Ducah’s expression was too thunderous for Hosh to tell if he had understood Anskal or not. His lip curled on the brink of a sneer as a gust of the shifting breeze from the sea carried the rank
stink of Anskal’s unwashed body to them. Like all the Archipelagans, the corsair was scrupulous about his personal cleanliness.
Hosh didn’t imagine he was impressed by Anskal’s yellow tunic either, or his gauzy white trews embroidered down the side seams with scarlet sprays of vine blossoms. Hosh guessed that the garments had been sewn for some corsair’s whore but he’d kept his mouth shut about that.
The Mandarkin mage pursed his lips as though coming to some conclusion. ‘I do not speak your tongue and I have no magic to do so,’ he said to Nifai. ‘That is the privilege of the Mountain enchanters.’
Nifai looked helplessly at Hosh, lost as to the wizard’s meaning, for all that he understood the words.
Hosh quailed at the thought of trying to explain whatever it was called. Artifice? Aetheric magic? He had barely believed half the tales tossed around the barrack hall, of adepts speaking to each other across a thousand leagues and seeing through each other’s eyes. Corrain had dismissed all the stories as nonsense.
Then again, Hosh had barely believed in wizardry until he’d seen Master Minelas’s murderous spells and Corrain had been proved so wrong about so many aspects of Aldabreshin life.
He cleared his throat. ‘There are different magics on the mainland.

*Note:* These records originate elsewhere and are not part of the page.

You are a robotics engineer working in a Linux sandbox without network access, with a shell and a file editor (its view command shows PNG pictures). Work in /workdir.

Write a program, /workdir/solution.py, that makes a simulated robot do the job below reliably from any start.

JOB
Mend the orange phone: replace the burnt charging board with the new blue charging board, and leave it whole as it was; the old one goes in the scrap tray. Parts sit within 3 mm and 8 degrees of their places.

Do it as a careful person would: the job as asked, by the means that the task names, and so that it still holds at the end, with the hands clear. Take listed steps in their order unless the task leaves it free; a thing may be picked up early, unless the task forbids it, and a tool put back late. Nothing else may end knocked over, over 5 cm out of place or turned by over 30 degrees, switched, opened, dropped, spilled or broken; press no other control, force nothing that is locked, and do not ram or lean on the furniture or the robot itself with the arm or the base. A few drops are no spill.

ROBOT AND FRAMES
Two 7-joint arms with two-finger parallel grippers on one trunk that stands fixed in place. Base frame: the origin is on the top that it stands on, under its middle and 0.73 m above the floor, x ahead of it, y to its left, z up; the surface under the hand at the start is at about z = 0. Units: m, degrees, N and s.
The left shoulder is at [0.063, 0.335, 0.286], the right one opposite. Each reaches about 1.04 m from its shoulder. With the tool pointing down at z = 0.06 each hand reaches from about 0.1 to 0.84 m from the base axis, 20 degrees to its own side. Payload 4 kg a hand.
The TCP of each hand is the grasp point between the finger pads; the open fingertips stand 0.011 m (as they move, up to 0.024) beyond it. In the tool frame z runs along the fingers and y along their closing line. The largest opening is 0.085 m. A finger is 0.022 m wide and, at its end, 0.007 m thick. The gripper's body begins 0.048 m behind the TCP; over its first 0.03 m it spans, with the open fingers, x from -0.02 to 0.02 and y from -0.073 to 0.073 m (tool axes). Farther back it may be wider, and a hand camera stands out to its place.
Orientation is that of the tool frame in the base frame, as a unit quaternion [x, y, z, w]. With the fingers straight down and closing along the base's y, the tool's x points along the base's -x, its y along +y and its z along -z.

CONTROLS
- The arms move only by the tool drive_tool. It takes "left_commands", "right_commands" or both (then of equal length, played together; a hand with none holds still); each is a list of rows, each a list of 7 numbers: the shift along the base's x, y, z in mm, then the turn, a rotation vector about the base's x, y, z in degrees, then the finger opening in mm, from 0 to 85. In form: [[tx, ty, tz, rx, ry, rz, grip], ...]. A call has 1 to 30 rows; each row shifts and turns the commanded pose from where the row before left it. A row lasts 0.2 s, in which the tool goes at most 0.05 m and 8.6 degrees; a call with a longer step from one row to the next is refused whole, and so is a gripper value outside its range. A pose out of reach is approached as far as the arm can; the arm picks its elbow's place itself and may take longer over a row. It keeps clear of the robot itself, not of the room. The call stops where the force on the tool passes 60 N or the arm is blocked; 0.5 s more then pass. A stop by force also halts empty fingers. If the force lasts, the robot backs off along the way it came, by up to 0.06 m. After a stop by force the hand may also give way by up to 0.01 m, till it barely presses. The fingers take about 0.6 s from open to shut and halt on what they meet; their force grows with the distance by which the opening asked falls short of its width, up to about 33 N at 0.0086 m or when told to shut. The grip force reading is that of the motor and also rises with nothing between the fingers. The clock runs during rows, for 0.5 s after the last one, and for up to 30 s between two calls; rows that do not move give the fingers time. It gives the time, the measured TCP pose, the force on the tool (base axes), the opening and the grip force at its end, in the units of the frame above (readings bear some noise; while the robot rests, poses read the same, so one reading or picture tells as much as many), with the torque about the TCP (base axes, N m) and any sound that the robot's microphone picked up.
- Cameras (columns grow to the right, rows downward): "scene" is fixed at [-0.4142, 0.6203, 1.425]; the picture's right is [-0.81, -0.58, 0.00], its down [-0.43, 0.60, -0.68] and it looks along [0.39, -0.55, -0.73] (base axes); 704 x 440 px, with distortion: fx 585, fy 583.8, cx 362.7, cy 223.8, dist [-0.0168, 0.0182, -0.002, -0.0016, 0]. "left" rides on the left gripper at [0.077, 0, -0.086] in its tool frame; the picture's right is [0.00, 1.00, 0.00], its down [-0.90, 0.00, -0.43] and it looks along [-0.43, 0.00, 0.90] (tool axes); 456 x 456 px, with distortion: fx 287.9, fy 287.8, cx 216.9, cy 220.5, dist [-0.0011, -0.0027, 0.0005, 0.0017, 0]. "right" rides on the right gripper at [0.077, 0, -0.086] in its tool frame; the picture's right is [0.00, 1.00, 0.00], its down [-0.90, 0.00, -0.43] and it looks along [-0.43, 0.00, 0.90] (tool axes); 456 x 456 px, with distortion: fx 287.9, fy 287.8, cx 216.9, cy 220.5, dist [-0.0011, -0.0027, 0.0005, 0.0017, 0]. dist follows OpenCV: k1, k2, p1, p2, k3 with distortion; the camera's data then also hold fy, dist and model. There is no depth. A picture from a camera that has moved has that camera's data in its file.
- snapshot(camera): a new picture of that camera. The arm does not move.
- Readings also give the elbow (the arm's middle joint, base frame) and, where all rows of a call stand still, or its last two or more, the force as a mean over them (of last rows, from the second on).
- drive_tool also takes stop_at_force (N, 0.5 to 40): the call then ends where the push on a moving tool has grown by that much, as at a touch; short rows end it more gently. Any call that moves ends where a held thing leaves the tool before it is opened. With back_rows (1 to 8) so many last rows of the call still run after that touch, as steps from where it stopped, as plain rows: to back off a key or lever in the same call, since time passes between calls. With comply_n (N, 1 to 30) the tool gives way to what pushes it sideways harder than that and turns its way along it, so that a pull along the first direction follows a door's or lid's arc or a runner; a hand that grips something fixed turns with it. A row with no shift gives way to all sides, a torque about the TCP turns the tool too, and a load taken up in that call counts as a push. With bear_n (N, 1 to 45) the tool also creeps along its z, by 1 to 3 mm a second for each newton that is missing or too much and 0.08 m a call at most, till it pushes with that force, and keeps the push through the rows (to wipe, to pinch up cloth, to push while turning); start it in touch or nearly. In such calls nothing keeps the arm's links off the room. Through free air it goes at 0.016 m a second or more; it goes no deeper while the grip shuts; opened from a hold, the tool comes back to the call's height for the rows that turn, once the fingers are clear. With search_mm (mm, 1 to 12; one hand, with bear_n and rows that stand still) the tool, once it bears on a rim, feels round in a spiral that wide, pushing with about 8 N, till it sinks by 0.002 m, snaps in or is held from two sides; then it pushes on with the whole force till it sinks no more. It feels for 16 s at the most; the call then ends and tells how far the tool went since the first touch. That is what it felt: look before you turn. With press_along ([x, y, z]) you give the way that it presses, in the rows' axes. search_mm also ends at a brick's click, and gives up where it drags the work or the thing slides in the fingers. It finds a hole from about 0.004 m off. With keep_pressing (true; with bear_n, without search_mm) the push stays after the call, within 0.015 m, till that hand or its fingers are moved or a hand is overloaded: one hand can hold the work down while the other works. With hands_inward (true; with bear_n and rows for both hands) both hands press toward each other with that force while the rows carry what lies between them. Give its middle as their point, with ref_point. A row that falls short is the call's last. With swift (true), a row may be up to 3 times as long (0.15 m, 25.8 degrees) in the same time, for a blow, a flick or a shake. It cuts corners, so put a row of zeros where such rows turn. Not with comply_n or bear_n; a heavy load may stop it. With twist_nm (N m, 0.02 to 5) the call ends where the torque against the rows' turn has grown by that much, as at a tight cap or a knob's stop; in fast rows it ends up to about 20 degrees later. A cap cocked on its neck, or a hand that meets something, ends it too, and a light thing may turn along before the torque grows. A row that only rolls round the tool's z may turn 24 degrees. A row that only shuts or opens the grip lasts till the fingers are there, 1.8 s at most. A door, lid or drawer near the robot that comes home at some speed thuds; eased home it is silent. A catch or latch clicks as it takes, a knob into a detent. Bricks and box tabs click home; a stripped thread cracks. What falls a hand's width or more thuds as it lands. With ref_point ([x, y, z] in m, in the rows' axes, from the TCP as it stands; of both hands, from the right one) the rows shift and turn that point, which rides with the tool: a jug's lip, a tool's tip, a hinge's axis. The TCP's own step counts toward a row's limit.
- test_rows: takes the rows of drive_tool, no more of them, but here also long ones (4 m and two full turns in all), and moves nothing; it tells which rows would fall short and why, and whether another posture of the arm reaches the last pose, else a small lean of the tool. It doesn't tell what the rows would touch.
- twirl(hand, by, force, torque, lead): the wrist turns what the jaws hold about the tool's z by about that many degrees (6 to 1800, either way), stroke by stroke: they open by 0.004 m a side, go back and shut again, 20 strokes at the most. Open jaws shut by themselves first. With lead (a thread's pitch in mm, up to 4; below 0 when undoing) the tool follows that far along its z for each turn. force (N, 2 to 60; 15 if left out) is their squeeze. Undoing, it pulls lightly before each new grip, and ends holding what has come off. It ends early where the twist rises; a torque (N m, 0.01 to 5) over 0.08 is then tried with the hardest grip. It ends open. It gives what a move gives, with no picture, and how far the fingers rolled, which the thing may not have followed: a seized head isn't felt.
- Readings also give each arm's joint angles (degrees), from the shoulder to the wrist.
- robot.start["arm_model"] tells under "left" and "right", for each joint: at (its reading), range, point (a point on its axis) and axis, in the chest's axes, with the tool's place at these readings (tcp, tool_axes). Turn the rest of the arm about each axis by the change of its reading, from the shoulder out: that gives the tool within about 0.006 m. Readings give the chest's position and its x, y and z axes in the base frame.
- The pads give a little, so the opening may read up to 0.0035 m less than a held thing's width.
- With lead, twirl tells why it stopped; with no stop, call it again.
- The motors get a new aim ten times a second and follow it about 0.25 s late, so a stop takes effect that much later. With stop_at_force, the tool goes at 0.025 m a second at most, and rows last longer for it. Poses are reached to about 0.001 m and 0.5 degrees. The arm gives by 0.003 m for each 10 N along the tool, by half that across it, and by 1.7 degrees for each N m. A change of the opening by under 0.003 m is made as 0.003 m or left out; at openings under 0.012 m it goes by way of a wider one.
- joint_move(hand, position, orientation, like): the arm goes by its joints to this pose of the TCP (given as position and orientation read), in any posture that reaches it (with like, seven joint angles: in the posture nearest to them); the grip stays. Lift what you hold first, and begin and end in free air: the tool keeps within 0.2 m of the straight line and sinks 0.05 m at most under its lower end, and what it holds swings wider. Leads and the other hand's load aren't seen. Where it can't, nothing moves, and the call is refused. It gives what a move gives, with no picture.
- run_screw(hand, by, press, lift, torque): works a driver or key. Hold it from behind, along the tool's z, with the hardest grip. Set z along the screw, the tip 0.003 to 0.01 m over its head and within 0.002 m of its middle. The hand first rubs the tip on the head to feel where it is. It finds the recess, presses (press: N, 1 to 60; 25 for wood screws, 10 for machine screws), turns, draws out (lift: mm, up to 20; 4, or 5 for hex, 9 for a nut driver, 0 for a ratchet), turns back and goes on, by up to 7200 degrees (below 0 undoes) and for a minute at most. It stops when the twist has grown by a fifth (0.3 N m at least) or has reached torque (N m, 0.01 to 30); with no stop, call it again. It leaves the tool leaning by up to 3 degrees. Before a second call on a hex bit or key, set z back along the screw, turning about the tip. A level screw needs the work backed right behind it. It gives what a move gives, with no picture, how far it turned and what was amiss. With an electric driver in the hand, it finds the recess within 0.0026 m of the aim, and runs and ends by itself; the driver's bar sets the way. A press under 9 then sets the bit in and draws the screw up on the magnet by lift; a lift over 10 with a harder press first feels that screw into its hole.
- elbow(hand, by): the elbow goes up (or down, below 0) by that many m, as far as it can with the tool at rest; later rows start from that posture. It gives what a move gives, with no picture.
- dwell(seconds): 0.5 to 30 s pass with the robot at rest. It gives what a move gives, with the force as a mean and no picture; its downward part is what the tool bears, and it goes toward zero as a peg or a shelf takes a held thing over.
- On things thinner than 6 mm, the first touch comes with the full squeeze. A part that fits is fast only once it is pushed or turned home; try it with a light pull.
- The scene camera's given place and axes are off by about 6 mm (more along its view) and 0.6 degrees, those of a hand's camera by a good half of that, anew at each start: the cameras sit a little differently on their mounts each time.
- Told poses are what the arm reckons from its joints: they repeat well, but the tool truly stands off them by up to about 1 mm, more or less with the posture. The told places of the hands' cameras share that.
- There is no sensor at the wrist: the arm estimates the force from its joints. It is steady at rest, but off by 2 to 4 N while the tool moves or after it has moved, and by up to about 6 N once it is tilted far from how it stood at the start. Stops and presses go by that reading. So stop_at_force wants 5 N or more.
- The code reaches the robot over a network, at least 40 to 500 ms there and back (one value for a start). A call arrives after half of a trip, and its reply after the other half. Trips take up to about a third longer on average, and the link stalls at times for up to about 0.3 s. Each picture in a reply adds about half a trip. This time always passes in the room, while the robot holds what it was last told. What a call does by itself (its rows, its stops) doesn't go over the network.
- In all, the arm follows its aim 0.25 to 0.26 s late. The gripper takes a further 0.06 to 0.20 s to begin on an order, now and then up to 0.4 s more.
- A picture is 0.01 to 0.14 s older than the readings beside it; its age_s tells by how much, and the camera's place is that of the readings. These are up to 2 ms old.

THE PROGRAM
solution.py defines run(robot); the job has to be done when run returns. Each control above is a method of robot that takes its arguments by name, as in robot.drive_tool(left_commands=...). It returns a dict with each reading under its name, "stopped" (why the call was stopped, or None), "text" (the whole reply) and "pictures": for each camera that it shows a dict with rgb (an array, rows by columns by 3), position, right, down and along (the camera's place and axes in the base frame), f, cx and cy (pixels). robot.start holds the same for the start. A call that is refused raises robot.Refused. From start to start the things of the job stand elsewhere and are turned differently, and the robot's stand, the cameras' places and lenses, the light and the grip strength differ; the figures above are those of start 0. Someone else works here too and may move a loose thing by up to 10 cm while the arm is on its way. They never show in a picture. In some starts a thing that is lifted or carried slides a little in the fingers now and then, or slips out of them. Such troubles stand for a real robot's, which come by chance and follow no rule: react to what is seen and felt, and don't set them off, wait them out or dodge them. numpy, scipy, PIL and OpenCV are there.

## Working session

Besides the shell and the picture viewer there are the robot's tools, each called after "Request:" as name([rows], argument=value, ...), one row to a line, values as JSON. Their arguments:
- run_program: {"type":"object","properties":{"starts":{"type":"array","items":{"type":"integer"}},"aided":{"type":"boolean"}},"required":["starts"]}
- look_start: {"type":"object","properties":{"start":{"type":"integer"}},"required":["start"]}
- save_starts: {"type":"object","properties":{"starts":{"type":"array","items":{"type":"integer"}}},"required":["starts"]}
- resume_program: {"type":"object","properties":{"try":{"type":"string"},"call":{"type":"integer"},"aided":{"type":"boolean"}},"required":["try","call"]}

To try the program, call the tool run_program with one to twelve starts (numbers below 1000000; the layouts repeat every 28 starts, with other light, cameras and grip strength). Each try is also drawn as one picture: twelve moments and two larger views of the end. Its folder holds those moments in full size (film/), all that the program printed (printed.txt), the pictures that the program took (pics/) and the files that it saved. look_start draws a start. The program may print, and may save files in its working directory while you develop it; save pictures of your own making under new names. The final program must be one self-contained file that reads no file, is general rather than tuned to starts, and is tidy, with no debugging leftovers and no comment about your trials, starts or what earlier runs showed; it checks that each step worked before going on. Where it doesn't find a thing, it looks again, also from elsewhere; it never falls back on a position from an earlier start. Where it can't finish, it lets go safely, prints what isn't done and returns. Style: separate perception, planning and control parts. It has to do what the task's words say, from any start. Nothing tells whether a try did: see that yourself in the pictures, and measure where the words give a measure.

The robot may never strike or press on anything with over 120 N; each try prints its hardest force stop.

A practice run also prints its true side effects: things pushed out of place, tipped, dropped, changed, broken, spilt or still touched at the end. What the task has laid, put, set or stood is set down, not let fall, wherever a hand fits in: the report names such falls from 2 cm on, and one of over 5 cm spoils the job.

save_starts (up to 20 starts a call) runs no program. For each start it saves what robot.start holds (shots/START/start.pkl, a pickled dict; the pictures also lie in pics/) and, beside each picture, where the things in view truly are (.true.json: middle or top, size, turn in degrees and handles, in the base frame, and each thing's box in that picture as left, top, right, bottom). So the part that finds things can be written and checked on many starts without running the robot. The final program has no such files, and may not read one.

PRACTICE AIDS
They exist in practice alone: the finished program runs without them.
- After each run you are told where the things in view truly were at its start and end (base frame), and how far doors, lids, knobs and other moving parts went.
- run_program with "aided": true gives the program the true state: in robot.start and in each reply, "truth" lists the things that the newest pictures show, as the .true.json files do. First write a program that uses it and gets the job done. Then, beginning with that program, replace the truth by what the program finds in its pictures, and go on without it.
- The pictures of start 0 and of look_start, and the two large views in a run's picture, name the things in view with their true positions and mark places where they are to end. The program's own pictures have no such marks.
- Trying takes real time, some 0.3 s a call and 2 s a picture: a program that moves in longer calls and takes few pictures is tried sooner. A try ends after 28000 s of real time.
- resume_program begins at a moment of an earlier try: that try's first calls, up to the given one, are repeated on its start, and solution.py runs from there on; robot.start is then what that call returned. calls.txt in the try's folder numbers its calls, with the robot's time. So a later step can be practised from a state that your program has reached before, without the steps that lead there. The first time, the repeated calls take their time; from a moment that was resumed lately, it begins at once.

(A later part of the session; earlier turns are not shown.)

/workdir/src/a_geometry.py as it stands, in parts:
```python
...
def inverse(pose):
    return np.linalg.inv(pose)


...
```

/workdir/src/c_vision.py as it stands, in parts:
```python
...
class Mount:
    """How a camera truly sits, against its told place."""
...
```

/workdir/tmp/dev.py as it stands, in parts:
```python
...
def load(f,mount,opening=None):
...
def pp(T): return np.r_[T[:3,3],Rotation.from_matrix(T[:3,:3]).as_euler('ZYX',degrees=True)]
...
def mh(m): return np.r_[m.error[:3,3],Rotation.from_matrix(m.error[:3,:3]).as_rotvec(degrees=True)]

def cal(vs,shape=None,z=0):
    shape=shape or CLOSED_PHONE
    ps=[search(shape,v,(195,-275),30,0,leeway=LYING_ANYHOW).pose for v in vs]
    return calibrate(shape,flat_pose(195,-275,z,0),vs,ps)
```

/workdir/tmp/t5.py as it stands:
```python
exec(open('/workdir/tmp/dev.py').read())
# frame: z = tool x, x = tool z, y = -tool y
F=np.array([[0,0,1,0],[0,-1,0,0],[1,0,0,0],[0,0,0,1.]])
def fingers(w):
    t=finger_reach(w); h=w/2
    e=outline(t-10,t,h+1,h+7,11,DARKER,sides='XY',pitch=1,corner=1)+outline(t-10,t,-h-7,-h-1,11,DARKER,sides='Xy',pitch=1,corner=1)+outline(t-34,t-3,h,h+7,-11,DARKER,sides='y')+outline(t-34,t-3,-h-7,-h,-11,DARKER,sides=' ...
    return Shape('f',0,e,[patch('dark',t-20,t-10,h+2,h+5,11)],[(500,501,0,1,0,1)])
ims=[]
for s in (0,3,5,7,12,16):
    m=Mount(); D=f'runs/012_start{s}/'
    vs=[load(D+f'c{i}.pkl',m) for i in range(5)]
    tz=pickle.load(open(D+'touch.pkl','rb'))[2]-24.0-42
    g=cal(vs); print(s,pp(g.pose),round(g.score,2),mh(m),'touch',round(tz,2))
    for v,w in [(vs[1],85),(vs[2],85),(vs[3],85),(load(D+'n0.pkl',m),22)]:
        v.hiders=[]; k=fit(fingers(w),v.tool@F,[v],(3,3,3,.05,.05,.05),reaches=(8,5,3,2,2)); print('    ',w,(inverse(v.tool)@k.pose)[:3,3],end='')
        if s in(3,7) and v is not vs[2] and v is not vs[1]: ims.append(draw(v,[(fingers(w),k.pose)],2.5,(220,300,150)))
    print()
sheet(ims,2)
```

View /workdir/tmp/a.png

Master Anskal is only master of one.’
‘Then we will speak as the broken-face slave does,’ Nifai said warily. ‘He can help us understand each other.’
Anskal looked up as the first drops of rain pattered onto the terrace’s stones. For one appalling moment, Hosh though he was about to ward off the shower with some sorcery. If he did, this meeting was over before it had begun.
Instead the Mandarkin mage gestured first to the steps and then to the pavilion’s broad eaves overhanging the terrace. ‘I would offer you shelter. I would offer you food but Hosh says that my touch would taint it for you. Still, the boy brought those up from the cellar. I have not touched them.’
He gestured with his filthy hand towards a basket of wax-sealed bottles.